Voted "worst song ever" in pop-music polls, Mac Arthur Park's cryptic lyrics are as sticky as "all the sweet green icing, flowing down," on that mysterious cake someone left out in the rain. Who left the cake out? If you took so long to bake it, from a recipe you'll never have again, why would you be so careless with it? The song is a perfect recipe for a one-hit wonder:
1 part confusing lyrics 1 part catchy musical hook Blend ingredients together with an inappropriately dramatic performer. Heat in oven until half-baked.
That's the basic recipe, but if you substitute a deliciously sweet and silky smooth disco diva like Donna Summer, you've got an instant crowd-pleaser.
"I know you got a sweet tooth, and I remember," so here's a Friday afternoon treat: Debbie Harry, the yummiest of punk pop-tarts, shaking and baking it back in 1979.
The whole song isn't about food, but you gotta appreciate Joey Ramone's teenage angst of settling for chicken vindaloo when he really just wants his chick. The opening scene where they're riding topless in a Gabba Gabba Hey plated pink cadillac tossing chicken bones is pretty tasty, too.

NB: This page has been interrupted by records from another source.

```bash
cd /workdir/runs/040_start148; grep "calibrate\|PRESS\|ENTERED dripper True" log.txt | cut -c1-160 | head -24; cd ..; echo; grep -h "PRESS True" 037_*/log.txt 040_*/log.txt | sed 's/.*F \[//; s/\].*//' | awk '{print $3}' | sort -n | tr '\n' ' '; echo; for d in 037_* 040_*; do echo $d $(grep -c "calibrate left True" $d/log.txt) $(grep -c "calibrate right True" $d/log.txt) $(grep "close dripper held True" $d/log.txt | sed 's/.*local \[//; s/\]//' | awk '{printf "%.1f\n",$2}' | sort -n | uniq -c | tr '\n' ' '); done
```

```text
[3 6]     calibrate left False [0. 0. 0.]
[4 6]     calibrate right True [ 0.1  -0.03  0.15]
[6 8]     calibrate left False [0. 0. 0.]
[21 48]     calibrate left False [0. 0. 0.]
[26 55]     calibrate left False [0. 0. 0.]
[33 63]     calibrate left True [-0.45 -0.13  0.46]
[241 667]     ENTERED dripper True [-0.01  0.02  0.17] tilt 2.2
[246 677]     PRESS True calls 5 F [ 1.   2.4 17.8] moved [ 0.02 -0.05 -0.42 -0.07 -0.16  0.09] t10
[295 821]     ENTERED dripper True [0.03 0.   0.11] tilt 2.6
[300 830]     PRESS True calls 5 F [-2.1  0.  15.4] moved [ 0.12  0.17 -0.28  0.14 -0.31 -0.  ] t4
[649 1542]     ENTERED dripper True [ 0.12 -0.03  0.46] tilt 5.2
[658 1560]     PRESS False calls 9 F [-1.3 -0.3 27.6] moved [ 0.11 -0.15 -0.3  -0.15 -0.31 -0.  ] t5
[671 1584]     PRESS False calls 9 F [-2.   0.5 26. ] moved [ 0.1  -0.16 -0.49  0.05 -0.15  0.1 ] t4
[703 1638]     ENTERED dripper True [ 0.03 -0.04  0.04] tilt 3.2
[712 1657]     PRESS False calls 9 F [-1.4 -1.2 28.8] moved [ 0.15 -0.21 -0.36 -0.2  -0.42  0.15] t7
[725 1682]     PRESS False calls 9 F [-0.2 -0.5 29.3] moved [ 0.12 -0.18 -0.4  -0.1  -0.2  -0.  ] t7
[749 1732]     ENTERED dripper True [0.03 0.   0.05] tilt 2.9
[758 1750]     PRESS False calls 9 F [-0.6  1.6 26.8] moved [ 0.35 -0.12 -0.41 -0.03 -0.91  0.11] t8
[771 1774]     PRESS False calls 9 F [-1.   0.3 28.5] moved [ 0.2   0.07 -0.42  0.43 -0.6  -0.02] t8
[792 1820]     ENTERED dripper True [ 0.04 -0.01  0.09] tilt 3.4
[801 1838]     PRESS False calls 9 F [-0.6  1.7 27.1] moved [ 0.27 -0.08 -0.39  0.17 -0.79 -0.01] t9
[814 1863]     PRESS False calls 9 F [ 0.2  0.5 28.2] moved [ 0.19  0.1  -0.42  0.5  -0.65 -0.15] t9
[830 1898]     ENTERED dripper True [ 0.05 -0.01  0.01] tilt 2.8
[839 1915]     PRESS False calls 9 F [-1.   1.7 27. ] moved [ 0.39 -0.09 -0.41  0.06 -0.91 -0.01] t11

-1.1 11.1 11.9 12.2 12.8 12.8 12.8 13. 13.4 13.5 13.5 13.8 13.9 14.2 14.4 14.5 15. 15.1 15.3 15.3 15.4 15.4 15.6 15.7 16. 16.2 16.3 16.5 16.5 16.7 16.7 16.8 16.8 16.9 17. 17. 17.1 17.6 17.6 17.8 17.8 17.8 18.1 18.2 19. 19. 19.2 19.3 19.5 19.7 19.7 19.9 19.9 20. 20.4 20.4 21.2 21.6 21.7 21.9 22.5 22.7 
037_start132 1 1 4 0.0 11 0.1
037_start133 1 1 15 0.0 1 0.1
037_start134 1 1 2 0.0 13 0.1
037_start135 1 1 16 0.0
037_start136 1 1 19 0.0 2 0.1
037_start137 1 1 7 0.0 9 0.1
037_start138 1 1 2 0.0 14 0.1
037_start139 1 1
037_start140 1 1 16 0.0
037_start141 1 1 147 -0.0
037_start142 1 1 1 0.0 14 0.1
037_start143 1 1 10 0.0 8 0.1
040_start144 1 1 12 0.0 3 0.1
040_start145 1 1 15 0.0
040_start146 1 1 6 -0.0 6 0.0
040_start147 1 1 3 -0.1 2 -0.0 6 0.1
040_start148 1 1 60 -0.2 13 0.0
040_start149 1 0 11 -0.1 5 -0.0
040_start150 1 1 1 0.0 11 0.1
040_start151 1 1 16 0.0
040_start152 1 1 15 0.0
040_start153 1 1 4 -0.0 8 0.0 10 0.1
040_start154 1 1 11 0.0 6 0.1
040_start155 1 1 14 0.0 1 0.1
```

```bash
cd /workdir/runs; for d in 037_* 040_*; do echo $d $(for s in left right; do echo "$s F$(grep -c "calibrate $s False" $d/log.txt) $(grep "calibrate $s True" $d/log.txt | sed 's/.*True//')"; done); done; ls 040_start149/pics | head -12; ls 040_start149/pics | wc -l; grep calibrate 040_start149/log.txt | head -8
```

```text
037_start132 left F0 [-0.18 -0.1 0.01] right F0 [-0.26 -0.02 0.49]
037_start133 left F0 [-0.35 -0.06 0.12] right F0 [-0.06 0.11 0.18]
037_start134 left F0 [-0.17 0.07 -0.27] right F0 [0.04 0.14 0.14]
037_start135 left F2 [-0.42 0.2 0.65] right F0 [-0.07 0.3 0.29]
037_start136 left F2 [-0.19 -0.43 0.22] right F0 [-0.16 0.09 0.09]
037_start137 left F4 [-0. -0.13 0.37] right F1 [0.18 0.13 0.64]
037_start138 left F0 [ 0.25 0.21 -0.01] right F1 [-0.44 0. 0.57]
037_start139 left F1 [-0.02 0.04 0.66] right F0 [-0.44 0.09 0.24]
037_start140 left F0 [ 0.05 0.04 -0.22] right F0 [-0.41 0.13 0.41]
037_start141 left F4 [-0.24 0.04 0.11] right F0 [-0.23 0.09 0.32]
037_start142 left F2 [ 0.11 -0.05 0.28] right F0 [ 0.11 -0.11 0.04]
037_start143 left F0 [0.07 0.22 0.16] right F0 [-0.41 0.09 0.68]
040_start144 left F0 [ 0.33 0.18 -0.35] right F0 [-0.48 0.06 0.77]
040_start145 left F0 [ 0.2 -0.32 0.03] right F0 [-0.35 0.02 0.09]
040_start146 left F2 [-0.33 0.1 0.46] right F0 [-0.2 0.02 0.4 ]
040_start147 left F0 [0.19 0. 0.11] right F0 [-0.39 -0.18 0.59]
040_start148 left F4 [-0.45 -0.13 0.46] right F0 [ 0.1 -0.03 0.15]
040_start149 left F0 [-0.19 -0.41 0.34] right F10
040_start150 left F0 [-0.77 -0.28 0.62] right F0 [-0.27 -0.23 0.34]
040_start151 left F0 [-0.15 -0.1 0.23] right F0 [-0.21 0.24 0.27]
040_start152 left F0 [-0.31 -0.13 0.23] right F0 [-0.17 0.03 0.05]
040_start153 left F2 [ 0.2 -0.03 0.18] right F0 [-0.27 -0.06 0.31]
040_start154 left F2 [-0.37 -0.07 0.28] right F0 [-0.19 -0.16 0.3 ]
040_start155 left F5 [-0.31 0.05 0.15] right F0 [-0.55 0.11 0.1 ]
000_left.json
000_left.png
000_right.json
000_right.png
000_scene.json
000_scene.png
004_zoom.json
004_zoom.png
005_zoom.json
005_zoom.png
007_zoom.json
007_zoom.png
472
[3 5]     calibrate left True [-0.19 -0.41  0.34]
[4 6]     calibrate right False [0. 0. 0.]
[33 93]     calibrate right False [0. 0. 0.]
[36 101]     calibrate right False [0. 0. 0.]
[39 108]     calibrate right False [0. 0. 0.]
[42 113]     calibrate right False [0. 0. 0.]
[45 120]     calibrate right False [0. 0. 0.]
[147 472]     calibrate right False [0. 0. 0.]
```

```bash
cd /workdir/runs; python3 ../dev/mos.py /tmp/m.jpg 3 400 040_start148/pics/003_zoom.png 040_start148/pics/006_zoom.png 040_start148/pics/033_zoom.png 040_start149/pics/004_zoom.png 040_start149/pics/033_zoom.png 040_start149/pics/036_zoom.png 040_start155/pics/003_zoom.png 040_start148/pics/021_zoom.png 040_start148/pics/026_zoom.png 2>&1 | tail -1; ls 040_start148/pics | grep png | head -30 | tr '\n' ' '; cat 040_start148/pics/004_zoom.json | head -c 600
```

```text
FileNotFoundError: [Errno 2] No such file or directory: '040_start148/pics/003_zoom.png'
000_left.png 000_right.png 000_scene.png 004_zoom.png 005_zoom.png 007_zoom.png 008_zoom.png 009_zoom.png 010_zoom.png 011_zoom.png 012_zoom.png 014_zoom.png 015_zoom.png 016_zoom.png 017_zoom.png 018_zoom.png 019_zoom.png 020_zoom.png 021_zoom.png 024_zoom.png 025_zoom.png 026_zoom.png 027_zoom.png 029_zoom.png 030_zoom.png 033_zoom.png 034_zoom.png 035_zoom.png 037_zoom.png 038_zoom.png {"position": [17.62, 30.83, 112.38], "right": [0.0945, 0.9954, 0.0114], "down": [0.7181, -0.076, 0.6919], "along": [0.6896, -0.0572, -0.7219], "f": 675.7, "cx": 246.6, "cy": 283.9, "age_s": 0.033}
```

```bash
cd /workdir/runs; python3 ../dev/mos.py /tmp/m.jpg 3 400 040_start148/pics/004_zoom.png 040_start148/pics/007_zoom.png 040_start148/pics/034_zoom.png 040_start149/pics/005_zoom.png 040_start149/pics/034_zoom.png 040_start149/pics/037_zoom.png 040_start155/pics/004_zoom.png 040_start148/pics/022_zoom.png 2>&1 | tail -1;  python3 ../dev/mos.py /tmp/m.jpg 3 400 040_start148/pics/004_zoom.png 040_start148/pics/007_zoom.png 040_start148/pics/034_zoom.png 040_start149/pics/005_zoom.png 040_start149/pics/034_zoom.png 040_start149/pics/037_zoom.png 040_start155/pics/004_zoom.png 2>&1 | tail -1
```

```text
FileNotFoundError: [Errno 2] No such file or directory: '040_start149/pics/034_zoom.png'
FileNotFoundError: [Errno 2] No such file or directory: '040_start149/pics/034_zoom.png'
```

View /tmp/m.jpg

Any other Sonoma County people remember seeing The Ramones play the Phoenix Theater in Petaluma in 1981?
Update: The original video embedded in this post was a scene from the cult classic film Rock 'n' Roll High School and has since been removed from YouTube, so I swapped it for this non-video version of the song.
The movie is packed full of The Ramones and would go great with some chicken vindaloo takeout and cold beers. Here's the link if you want to get a copy of Rock 'n' Roll High School on DVD at Amazon.
In 1979, before MTV, us San Francisco Bay Area kids watched Videowest. Hungry for early punk and new wave, we were satisfied. But "that old guy" Commander Cody gave us indigestion. I swear they aired this video every week. A couple decades later, I find it pretty cheestastic!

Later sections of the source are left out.